D’accordo con papa Francesco: “la buona politica è al servizio della pace”. Ma quale è la buona politica; e quale può esserlo qui e ora per i cattolici italiani?
Si possono formulare risposte generali e un po’generiche. Sul piano del metodo la buona politica è quella che esprime nella misura più ampia possibile i valori della democrazia come espressione della sovranità popolare e come partecipazione alle scelte del potere. Sul piano dei contenuti la buona politica è quella che si orienta con decisione sulla via della costruzione dlla pace, della espansione e della tutela del lavoro, del perseguimento dell’uguaglianza nella libertà dei cittadini e delle loro formazioni sociali.
Sempre in estrema sintesi si può dire che qui in Italia la buona politica è quella scritta a chiarissime lettere nella Costituzione della Repubblica, come compendio di un complesso vissuto storico di ipirzioni diverse e come grande apertura a un’inedita speranza civile.
Ma sin qui il discorso oltre che generico è anche astratto. E per i cattolici, poi, molto complicato. In particolare per essi si tratta di fare i conti con la storia. Non solo quella degli ultimi due secoli ma anche quella degli ultimi decenni.
Il 19 gennaio ricorrono i cento anni dell’appello ai “liberi e forti” con cui don Luigi Sturzo segnò il passaggio dei laici cristiani dalla sottomissione clericale all’autonomia e responsabilità delle scelte del bene comune. Rispondendo a quell’appello, molti cattolici italiani accettarono di rinunciare ad una visione totalitaria delle realtà umane e scelsero di farsi parte attraverso lo strumento del partito. Una forma che ha avuto diverse incarnazioni, la più importante delle qual è stata la Democrazia Cristiana di De Gasperi che ha avuto il consenso popolare nel secondo dopoguerra e l’ha mantenuto fino alla crisi di tangentopoli.
Una vicenda con luci ed ombre, alti e bassi, momenti esaltanti e depressivi, fasi di chiusura autarchica e di disponibilità a convergenze altrimenti impensabili, il tutto ricapitolato nella sanguinosa tragedia di Aldo Moro che ha posto fine, nel 1978, alla capacità di manovra della Dc e avviato il ciclo dell’ingessamento del sistema politico italiano.
Quanto ai cattolici, un tempo associati in robuste strutture capaci di pensiero e di sperimentazione, già prima del manifestarsi della crisi avevano manifestato fermenti per una nuova ricerca che, sulla scia del Concilio e dell’insegnamento di Paolo VI, aveva come oggetto il superamento dell’unità politica dei cattolici e la pratica di un pluralismo delle scelte che meglio pareva corrispondere alle mutate realtà sociali e culturali del paese.
Fare i conti con la storia significa, a questo riguardo, domandarsi perché mai dopo una corale consultazione di tutte le realtà cattoliche italiane, come fu il convegno “Evangelizzazione e promozione umana” del 1976, non si trovò il modo di elaborare una modalità di attuazione del pluralismo che fosse vitale ed efficace.

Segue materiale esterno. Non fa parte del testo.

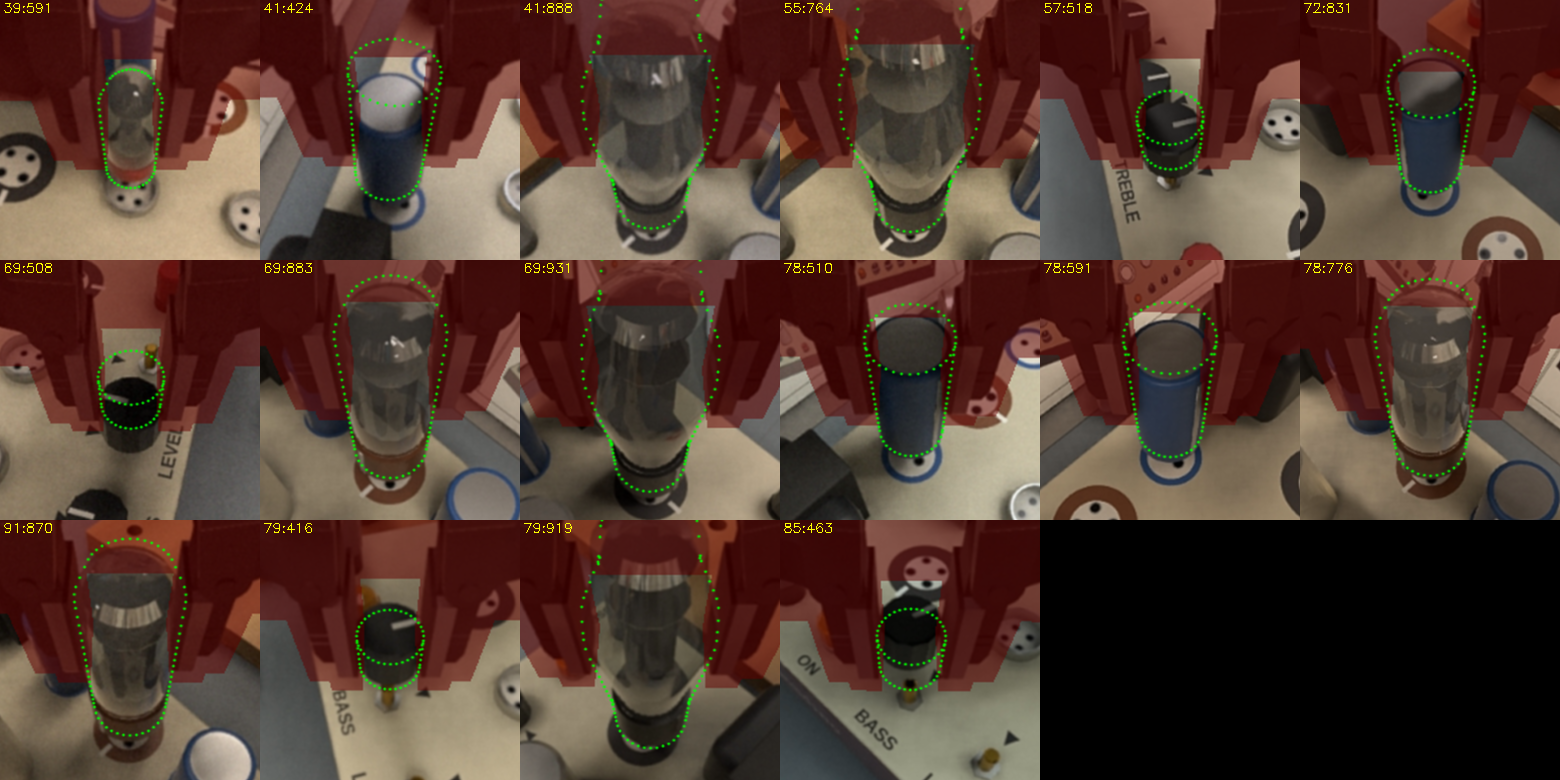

E perché mai vennero disattivate o comunque scoraggiate, se non represse, tutte le imprese avviate per dar seguito ad una tale scelta che pareva confortata da un larghissimo consenso e sostenuta da una vasta partecipazione.
A rileggere le cronache cattoliche di quegli anni si ha l’impressione che mentre le energie più vive apparivano disponibili a predisporre una formazione adatta ai tempi nuovi, l’episcopato e poi il nuovo Papa, Giovanni Paolo II si attestavano su una posizione esattamente opposta. Come fu chiaro per tutti in occasione del Convegno di Loreto (1985) nato sotto il segno della “scelta religiosa” (insegna dell’Azione Cattolica di Vittorio Bachelet) e la figura di una chiesa come “forza sociale” che, nel clima italiano, rinvigoriva le ccomponenti più legate alla tradizione non solo democristiana e sturziana ma anche antecedente ad esse.
Da questa scelta fondamentale derivarono, nel tempo, le suggestioni per un ritorno, mutatis mutandis, all’opera dei congressi (sotto la sigla modernizzante di “retinopera”) ed alla riproposizione di un impegno politicizzante sotto le specie invero ambigue di una corrente chiamata “teodem” . Il tutto poi condensato nella categoria dei “valori non negoziabili” sui quali per lungo tempo è sembrato restringersi l’orizzonte cattolico.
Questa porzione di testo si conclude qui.